Но, к сожалению, я не мог исполнить обещания Толстому; в Лондон приехал я, как оказалось, на Страстной неделе, и к четвергу там было все закрыто; а театр "Liceum" совсем не функционировал. Мне пришлось сидеть несколько дней бесцельно, ожидая открытия театров, — и после двух дней пребывания я решился покинуть город, тем более что он уже был мне известен. О Черткове нечего было и думать, — и я ограничился письмом к нему и посылкой.
В Париже я застал полный развал: там в Страстную субботу в "Moulin Rouge", — тогда еще существовал этот притон, — было что-то вроде "встречи весны", на которой, впрочем, я не был. Оттуда я написал Толстому, что не мог в точности исполнить его поручения относительно Эссекса.
Слава Толстого уже в то время была крупной. На улице Ришелье в небольшом книжном магазине усердно торговали произведениями Толстого. Там я купил полный экземпляр "Воскресения", за которое, в сущности, и был Толстой отлучен от церкви, не столько за оскорбление таинства евхаристии, сколько за описание визита Нехлюдова к Победоносцеву. Этого не мог переварить глава синода — и граф оказался отлученным.
Во французских карикатурных журналах Толстой был изображен с нимбом вокруг головы, в позе святого. Деканонизация" обращена была в шутку — и от деканонизированного Толстого шли лучи. Я вырезал карикатуру и послал Л. Н., - не знаю, получил ли он.
Не знаю также, получен ли им рисунок из немецкого "Jugend". Там изображен Толстой, извлекаемый из храма. Фигура громадная. Приходится распилить пополам здание, чтобы извлечь его…
Так иностранцы относились к великому философу. Я уже говорил о Стасове, но теперь снова вернусь к нему. Толстой сказал, что он "кидается с нахрапу и ничего не видит".
Это удивительно верно. Тридцать лет, если не больше, Стасов состоял присяжным критиком. Он трубил на перекрестках, кричал — что важно, что плохо, превозносил, унижал, развенчивал, увенчивал, все делал искренно и думал, что он неопровержим. Он увлекался всем, до кинематографа включительно; то он превозносил Моллера, считая его равным Брюллову, и плохую картину "Иоанн на Патмосе" равнял с "Последним днем Помпеи". То он уверял, что Перов выше Кнауса и Менцеля, то, что Владимир Маковский на верной дороге, что только его "обличительный жанр" и имеет значение. То он превозносил И.Е. Репина выше облака ходячего — и превозносил именно за слабые его стороны. Он погубил много художников своей необузданной похвалою и хулою, в том числе тормозил деятельность Репина. Художник с огромным своеобразным талантом, он поддавался влиянию критика и невольно, по молодости лет веря в него и его критерий, шел по ложной дороге. Иногда он стряхивал с себя гипноз Стасова и тогда давал искренние, сильные произведения. Но влияние на него Стасова — самый жестокий, самый печальный период в живописном творчестве художника.

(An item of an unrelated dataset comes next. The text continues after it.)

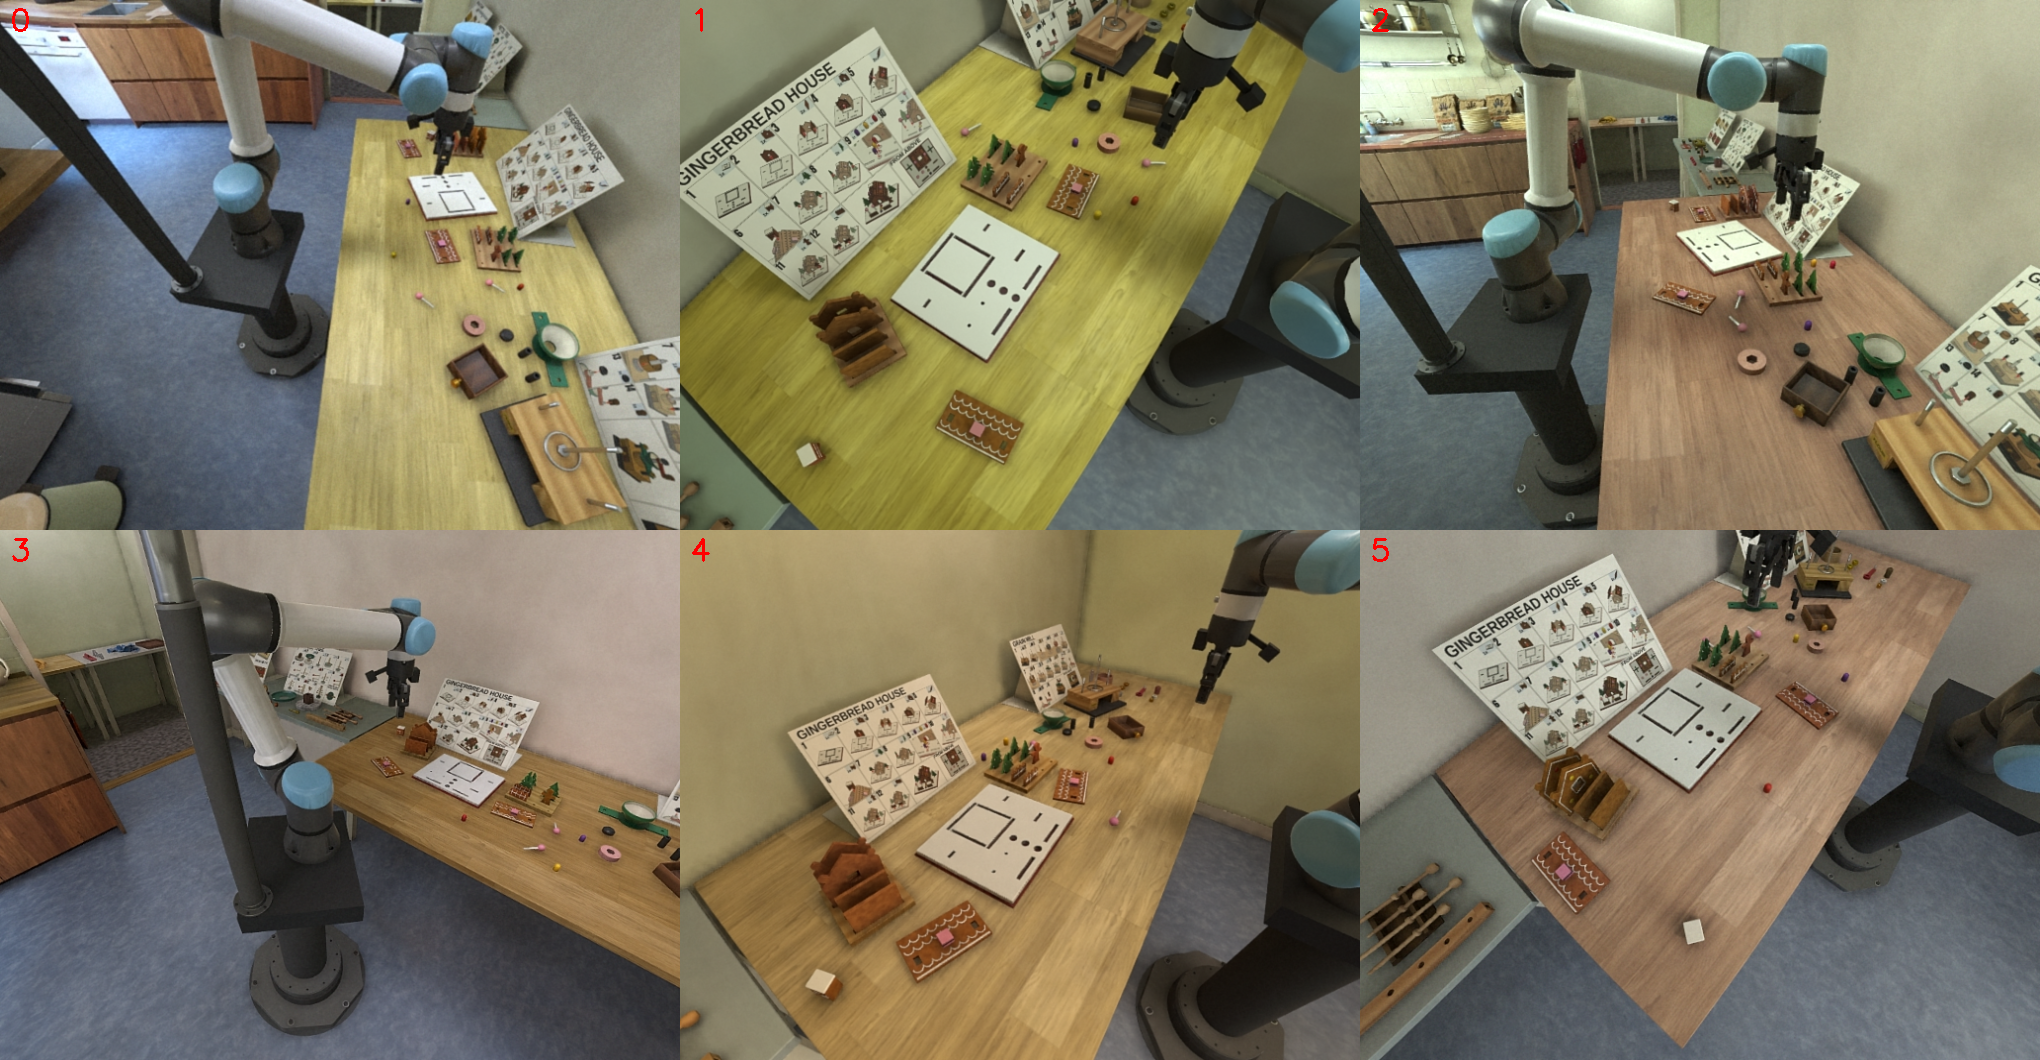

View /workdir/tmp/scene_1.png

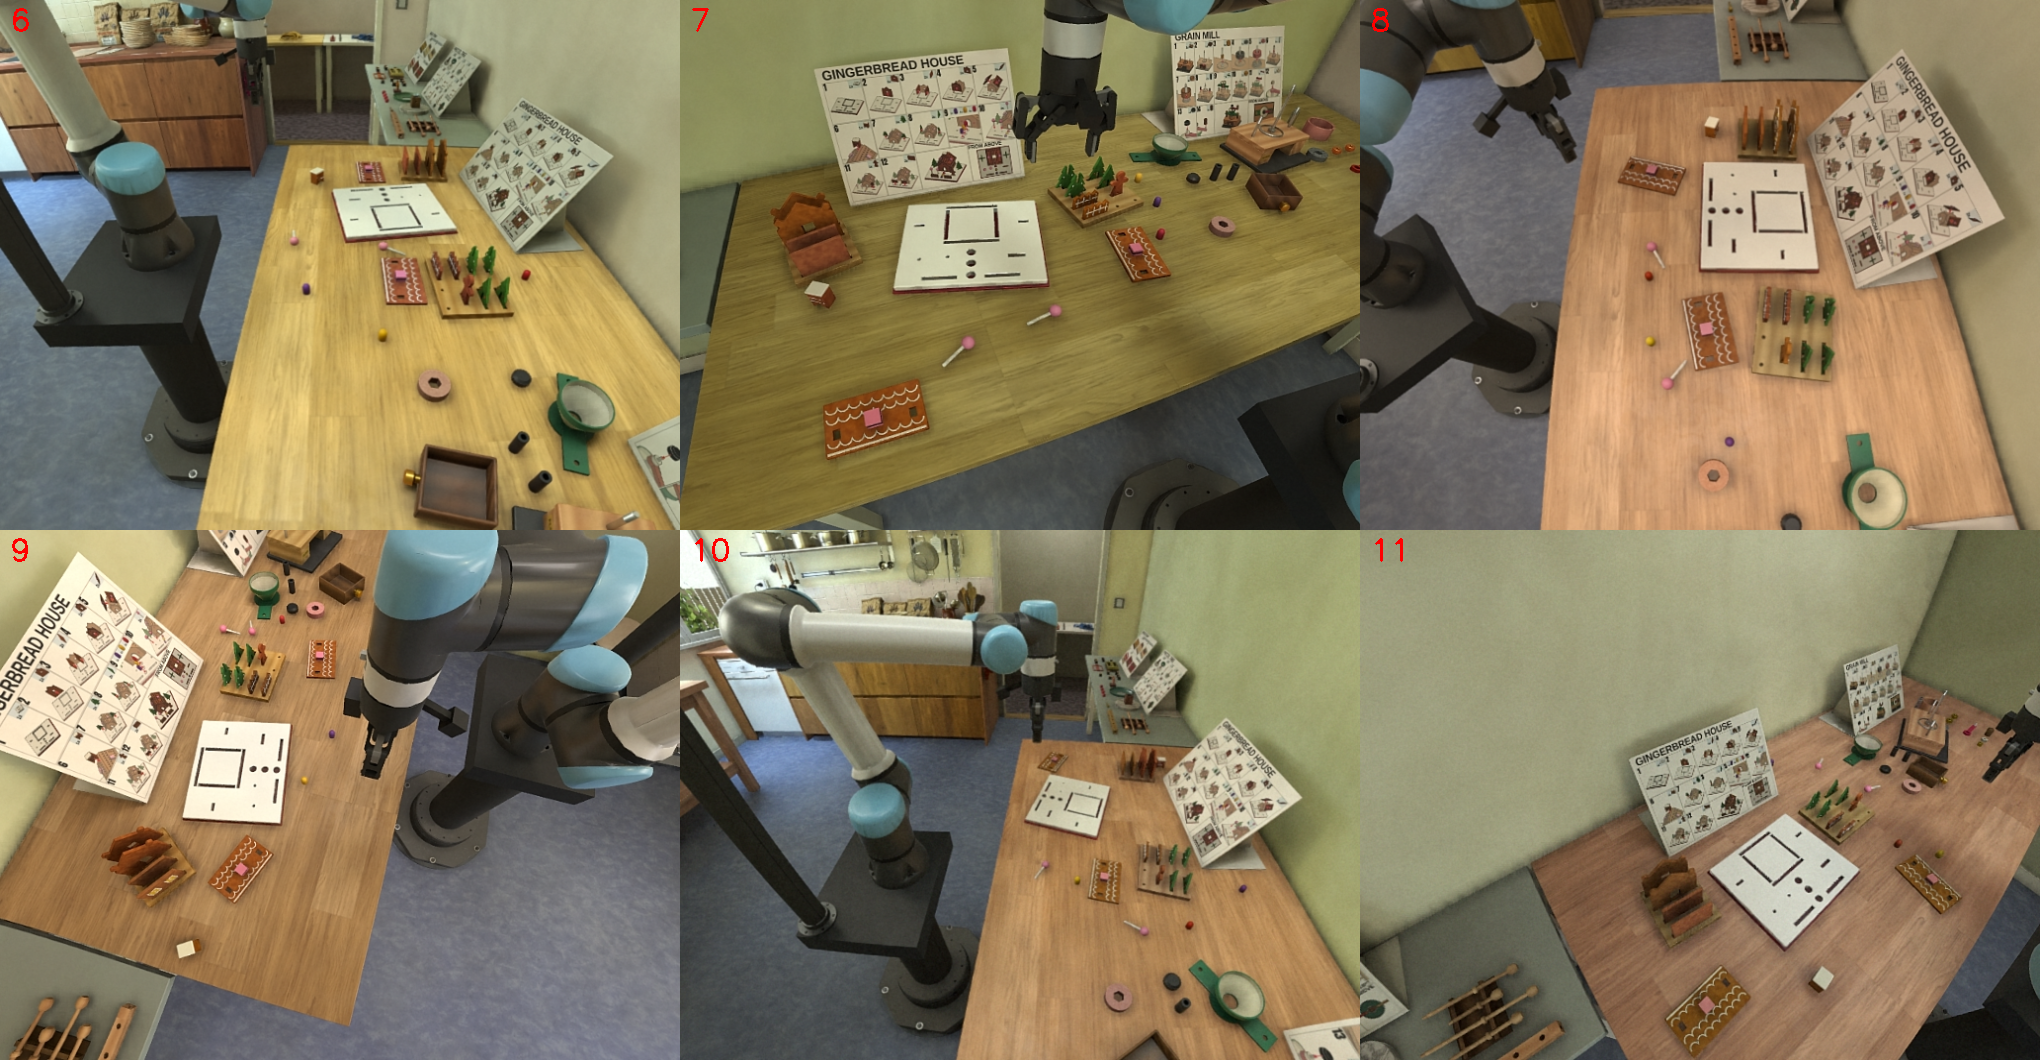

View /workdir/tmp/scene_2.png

Репин изумительно талантлив в портретах. Он сохранил нам Толстого живым, полным тех сил, той мощи, которая ему была присуща. Только к Толстому Репин не подошел с тем сарказмом южанина, который замечается во всех остальных его портретах. Быть может, этот сарказм помимо самого художника сквозит в его произведениях — сарказм скрытый, еле замечаемый, даже совершенно не замечаемый Стасовым.
Разве не глубокой сатирой дышит портрет Победоносцева в картине "Государственный совет"? Эти сложенные пальцы, этот взгляд глубокого государственного человека, эта фарисейская поза — разве это не глубочайший сарказм? А Плеве? Этот докладывающий чиновник — разве он не передает целиком весь характер почтенного министра? А портрет Григория Петрова с крестом, вынутым из-за пазухи, — это ли не глубочайшая сатира, повторяю, быть может, вылившаяся помимо воли творца.